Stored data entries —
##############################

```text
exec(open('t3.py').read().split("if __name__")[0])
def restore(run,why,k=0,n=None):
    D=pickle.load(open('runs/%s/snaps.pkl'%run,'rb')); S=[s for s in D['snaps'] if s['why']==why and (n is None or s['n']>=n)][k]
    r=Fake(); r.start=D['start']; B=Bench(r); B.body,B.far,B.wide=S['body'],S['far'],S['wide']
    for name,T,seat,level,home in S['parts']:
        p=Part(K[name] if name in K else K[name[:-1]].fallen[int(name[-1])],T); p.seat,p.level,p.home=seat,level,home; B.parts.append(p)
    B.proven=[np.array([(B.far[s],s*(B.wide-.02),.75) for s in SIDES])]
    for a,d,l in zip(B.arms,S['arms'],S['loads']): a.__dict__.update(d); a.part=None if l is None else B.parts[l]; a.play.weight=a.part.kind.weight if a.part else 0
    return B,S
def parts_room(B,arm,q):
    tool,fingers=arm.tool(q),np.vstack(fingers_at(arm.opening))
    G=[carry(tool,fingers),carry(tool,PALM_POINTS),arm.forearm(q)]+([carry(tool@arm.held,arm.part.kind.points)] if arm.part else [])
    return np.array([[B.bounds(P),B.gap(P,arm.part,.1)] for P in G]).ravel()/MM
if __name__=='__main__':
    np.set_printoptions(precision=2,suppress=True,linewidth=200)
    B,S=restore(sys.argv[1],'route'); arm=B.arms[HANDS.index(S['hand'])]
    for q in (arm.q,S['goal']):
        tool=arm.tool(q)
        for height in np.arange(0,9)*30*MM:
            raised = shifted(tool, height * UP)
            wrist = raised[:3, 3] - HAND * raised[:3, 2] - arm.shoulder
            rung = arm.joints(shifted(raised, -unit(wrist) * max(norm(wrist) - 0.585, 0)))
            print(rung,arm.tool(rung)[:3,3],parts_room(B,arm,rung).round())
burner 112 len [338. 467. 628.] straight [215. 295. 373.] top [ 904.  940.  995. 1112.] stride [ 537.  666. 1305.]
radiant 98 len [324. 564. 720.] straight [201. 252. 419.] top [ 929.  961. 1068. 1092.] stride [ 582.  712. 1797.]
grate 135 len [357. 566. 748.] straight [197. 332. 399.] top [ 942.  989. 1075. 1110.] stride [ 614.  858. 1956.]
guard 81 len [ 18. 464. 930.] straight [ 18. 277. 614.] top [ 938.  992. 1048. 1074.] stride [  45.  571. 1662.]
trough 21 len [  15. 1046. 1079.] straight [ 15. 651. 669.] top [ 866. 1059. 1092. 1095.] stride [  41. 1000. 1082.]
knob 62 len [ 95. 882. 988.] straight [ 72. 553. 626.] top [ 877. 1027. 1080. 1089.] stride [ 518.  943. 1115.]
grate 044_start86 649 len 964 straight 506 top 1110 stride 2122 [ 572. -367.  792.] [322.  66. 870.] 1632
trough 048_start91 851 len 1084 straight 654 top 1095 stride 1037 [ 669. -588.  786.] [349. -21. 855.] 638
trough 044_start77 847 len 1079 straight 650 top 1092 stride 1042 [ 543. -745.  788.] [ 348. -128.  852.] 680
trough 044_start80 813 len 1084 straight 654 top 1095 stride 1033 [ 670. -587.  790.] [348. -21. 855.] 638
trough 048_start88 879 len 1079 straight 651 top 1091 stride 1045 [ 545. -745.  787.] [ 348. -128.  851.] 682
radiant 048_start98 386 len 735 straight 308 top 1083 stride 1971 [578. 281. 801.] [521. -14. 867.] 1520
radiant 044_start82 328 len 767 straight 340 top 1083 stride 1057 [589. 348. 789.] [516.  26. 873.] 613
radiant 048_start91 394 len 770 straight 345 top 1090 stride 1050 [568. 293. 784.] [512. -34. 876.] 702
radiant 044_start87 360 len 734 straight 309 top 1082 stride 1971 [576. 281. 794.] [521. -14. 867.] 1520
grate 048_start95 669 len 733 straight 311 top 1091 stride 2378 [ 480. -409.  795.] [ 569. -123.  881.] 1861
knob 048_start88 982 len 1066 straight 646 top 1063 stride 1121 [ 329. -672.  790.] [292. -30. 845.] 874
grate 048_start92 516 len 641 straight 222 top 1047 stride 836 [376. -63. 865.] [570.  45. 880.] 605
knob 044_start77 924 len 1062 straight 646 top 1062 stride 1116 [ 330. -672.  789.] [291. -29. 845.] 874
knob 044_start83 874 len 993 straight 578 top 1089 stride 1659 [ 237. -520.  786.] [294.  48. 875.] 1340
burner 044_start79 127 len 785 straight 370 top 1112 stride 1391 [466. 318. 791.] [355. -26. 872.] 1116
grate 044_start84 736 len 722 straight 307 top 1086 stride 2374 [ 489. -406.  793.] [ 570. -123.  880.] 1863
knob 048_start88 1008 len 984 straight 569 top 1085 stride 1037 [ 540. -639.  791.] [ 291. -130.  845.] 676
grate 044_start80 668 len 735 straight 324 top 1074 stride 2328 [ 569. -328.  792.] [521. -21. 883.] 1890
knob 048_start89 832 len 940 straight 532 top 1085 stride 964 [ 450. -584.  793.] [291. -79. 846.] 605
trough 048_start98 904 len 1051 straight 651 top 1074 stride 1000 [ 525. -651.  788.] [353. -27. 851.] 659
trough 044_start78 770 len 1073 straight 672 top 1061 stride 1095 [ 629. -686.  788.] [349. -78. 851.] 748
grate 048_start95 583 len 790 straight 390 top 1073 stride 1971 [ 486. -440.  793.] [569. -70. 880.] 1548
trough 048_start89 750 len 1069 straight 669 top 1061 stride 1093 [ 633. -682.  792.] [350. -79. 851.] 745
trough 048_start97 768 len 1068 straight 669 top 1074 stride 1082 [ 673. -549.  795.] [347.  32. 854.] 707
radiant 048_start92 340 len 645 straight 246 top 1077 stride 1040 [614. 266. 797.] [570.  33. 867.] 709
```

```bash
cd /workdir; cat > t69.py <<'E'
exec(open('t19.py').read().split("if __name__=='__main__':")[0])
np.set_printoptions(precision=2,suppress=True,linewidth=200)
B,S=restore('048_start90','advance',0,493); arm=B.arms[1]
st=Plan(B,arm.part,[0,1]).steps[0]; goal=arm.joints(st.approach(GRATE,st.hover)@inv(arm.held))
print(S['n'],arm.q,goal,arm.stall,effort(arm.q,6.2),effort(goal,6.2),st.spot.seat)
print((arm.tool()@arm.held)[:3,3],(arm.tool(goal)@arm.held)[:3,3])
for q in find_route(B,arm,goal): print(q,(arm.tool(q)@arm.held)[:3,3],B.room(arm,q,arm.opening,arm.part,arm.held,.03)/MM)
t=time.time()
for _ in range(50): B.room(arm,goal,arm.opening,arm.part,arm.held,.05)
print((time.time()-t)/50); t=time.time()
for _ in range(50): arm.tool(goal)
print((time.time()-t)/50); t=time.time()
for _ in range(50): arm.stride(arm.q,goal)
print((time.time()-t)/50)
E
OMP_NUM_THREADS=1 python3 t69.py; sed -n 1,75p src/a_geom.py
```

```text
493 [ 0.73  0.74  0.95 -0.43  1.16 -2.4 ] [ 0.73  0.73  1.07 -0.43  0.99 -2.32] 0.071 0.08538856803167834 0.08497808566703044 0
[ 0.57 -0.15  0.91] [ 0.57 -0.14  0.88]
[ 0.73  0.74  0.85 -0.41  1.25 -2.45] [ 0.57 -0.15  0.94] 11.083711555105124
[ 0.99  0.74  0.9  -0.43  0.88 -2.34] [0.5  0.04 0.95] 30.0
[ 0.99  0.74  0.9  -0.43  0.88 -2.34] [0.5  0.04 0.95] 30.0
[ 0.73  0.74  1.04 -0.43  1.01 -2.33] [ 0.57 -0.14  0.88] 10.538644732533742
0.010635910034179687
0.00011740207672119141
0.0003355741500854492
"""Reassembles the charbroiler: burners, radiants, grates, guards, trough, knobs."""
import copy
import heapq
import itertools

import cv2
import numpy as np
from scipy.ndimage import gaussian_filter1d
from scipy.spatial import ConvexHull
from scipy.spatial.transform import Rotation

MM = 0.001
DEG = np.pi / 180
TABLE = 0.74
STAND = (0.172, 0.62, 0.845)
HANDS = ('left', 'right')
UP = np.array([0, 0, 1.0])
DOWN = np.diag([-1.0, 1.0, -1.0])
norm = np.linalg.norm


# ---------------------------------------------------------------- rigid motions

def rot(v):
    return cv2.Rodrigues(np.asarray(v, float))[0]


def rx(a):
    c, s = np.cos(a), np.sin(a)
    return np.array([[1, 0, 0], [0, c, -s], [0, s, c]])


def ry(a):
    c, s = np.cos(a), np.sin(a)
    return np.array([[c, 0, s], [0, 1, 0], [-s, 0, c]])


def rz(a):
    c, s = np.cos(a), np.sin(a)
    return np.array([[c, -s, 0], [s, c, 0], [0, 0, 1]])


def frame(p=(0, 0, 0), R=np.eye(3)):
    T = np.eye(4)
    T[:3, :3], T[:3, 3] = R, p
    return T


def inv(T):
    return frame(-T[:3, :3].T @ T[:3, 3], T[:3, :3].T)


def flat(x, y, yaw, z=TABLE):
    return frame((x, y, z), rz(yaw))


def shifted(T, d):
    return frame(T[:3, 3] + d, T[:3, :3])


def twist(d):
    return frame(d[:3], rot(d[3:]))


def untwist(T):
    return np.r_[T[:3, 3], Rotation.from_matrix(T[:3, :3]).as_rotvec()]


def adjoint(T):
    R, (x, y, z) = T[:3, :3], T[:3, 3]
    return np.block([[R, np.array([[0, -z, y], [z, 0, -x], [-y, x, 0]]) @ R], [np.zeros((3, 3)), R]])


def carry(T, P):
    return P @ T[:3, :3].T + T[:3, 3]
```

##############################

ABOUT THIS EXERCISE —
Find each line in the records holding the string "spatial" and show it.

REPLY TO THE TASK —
from scipy.spatial import ConvexHull
from scipy.spatial.transform import Rotation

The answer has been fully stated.